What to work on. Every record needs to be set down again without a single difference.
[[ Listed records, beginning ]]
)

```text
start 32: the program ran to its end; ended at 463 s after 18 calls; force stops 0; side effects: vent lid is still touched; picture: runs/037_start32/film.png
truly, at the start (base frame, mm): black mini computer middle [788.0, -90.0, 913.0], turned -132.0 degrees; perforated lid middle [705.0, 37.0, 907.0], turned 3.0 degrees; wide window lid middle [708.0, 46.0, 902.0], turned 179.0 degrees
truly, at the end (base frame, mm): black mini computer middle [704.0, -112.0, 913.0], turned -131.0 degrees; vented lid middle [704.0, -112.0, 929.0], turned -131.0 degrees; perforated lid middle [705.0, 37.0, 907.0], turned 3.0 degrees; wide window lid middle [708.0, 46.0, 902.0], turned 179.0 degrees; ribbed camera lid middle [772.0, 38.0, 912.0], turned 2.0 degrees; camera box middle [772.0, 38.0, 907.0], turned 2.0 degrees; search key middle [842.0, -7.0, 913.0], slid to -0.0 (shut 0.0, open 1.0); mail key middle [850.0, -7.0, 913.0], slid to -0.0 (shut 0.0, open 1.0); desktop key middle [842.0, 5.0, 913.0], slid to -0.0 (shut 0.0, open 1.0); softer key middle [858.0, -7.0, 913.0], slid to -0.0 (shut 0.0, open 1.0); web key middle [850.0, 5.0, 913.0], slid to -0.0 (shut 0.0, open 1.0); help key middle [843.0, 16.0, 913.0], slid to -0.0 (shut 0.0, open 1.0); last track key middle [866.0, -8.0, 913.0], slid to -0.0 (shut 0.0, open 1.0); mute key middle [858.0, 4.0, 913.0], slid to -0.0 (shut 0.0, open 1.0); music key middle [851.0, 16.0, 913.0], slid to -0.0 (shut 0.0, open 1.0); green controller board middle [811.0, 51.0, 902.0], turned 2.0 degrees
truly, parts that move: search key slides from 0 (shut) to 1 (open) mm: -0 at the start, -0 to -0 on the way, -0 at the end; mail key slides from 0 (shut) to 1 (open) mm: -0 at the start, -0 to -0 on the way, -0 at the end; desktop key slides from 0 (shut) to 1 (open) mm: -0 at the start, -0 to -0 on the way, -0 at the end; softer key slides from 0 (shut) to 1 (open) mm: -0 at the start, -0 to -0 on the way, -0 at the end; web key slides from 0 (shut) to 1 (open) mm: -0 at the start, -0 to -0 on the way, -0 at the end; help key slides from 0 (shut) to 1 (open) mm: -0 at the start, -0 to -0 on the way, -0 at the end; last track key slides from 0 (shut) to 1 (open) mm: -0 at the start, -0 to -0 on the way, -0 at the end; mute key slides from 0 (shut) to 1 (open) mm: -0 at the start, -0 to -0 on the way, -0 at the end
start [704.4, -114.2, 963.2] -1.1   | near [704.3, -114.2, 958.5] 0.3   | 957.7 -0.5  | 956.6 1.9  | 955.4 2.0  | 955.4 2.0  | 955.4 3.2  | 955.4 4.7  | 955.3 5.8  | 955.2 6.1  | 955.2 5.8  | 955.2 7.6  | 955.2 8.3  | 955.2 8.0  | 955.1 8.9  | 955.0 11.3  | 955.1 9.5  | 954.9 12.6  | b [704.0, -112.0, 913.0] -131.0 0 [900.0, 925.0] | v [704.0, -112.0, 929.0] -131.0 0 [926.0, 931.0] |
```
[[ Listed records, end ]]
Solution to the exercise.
)

```text
start 32: the program ran to its end; ended at 463 s after 18 calls; force stops 0; side effects: vent lid is still touched; picture: runs/037_start32/film.png
truly, at the start (base frame, mm): black mini computer middle [788.0, -90.0, 913.0], turned -132.0 degrees; perforated lid middle [705.0, 37.0, 907.0], turned 3.0 degrees; wide window lid middle [708.0, 46.0, 902.0], turned 179.0 degrees
truly, at the end (base frame, mm): black mini computer middle [704.0, -112.0, 913.0], turned -131.0 degrees; vented lid middle [704.0, -112.0, 929.0], turned -131.0 degrees; perforated lid middle [705.0, 37.0, 907.0], turned 3.0 degrees; wide window lid middle [708.0, 46.0, 902.0], turned 179.0 degrees; ribbed camera lid middle [772.0, 38.0, 912.0], turned 2.0 degrees; camera box middle [772.0, 38.0, 907.0], turned 2.0 degrees; search key middle [842.0, -7.0, 913.0], slid to -0.0 (shut 0.0, open 1.0); mail key middle [850.0, -7.0, 913.0], slid to -0.0 (shut 0.0, open 1.0); desktop key middle [842.0, 5.0, 913.0], slid to -0.0 (shut 0.0, open 1.0); softer key middle [858.0, -7.0, 913.0], slid to -0.0 (shut 0.0, open 1.0); web key middle [850.0, 5.0, 913.0], slid to -0.0 (shut 0.0, open 1.0); help key middle [843.0, 16.0, 913.0], slid to -0.0 (shut 0.0, open 1.0); last track key middle [866.0, -8.0, 913.0], slid to -0.0 (shut 0.0, open 1.0); mute key middle [858.0, 4.0, 913.0], slid to -0.0 (shut 0.0, open 1.0); music key middle [851.0, 16.0, 913.0], slid to -0.0 (shut 0.0, open 1.0); green controller board middle [811.0, 51.0, 902.0], turned 2.0 degrees
truly, parts that move: search key slides from 0 (shut) to 1 (open) mm: -0 at the start, -0 to -0 on the way, -0 at the end; mail key slides from 0 (shut) to 1 (open) mm: -0 at the start, -0 to -0 on the way, -0 at the end; desktop key slides from 0 (shut) to 1 (open) mm: -0 at the start, -0 to -0 on the way, -0 at the end; softer key slides from 0 (shut) to 1 (open) mm: -0 at the start, -0 to -0 on the way, -0 at the end; web key slides from 0 (shut) to 1 (open) mm: -0 at the start, -0 to -0 on the way, -0 at the end; help key slides from 0 (shut) to 1 (open) mm: -0 at the start, -0 to -0 on the way, -0 at the end; last track key slides from 0 (shut) to 1 (open) mm: -0 at the start, -0 to -0 on the way, -0 at the end; mute key slides from 0 (shut) to 1 (open) mm: -0 at the start, -0 to -0 on the way, -0 at the end
start [704.4, -114.2, 963.2] -1.1   | near [704.3, -114.2, 958.5] 0.3   | 957.7 -0.5  | 956.6 1.9  | 955.4 2.0  | 955.4 2.0  | 955.4 3.2  | 955.4 4.7  | 955.3 5.8  | 955.2 6.1  | 955.2 5.8  | 955.2 7.6  | 955.2 8.3  | 955.2 8.0  | 955.1 8.9  | 955.0 11.3  | 955.1 9.5  | 954.9 12.6  | b [704.0, -112.0, 913.0] -131.0 0 [900.0, 925.0] | v [704.0, -112.0, 929.0] -131.0 0 [926.0, 931.0] |
```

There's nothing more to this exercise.